Jul 22, 2013

沉默的母親們


這篇寫得很認真,只是雜感,來自對於台灣文化趨向單一化的厭惡。

我不喜歡「漢」、「華」這兩個詞。漢朝、漢族、漢文化;華夏、華人、華文。在台灣,自稱「漢人」幾乎僅用於相對於各原住民族的種族定義,無論閩南、客家、外省,皆為漢人。然而我們真的是漢族人、所謂的「炎黃子孫」嗎?

仔細去檢視「華人」、「漢族」的歷史,就會發現裡頭充滿了暴力與父系霸權。「漢」用以代稱以華夏諸部落為基礎擴張、建立的文化共同體,始於漢朝。在漢朝之前,這個由黃河流域的北方諸部族建立起的體系多稱為華夏。相對於華夏的則稱為夷,夷這個字就是背著弓箭走路的人,也就是敵對部落的、被認為不符諸夏禮儀的人。

這是中原的上古時期。然而這些東西,其實跟我們沒什麼關係。許多台灣人以中華傳統文化的守護者在文化上自我定義,是的,文化上台灣福佬、客家族群確實傳承而根留了河洛語言,但我們的文化中多少有融合的成分──例如常被提出的例子是地基主信仰,源於早期移民對平埔族在地祖靈的敬畏;例如客家傳統建築的獨特;例如媽祖信仰和三山國王信仰等閩粵移民特有文化。

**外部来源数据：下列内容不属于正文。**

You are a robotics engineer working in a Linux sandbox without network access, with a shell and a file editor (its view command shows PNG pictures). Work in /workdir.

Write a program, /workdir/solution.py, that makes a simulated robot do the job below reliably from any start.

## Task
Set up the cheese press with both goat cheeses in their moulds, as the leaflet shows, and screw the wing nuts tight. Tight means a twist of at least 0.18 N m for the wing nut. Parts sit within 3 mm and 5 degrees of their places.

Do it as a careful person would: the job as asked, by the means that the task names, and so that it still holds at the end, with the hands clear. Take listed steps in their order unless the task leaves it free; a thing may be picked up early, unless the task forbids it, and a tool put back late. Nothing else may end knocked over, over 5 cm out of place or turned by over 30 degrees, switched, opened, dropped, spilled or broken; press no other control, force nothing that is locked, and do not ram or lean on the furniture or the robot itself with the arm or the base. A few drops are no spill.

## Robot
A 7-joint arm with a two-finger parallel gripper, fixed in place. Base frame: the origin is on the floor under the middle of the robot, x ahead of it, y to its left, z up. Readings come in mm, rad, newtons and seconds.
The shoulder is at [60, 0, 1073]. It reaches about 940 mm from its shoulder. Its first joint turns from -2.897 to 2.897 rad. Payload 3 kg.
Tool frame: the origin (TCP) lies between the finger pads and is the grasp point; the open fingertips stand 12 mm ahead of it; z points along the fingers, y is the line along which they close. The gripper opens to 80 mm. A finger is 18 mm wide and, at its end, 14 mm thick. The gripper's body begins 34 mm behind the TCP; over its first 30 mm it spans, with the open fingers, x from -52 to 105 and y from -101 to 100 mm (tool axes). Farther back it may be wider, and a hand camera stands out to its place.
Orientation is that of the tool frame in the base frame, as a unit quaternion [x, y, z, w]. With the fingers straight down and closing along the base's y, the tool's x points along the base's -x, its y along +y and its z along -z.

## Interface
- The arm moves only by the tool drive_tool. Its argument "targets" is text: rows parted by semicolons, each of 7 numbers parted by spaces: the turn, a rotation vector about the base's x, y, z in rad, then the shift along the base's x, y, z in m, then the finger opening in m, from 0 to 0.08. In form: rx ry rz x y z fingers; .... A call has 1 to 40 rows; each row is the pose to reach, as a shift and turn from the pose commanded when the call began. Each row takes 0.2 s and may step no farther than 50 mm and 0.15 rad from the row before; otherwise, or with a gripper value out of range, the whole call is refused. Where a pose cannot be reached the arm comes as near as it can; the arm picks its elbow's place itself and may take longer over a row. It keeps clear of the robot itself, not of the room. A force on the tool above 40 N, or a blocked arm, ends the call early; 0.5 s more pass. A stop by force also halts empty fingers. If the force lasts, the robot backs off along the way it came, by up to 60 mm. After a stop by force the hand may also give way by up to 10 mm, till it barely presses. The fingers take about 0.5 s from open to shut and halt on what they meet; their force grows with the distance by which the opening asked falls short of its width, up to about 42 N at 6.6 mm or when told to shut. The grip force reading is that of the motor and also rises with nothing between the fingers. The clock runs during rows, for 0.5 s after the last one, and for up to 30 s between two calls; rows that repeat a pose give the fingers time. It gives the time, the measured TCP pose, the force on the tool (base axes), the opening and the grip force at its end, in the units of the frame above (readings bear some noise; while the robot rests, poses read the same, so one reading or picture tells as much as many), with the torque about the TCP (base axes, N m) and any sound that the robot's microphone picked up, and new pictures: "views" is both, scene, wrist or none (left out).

從民族學談,在過去被討論許多的基因與血液研究中,顯示中國北方人種和日本、韓國源頭相近,胡漢本一家,都是蒙古起源;而大致以長江為分界的南方,基因型態比人們原先預想的差異更遠。「百越」,東南原住民諸部族,是屬於南島語群的,亦即和現在的泰國、越南人基因相近,有學者認為南島民族正源自亞洲大陸南方,八千至六千年前一部分渡海至台灣,發展諸多不同部族,其後數千年間從台灣航向南方諸嶼,擴散為今日南島語族。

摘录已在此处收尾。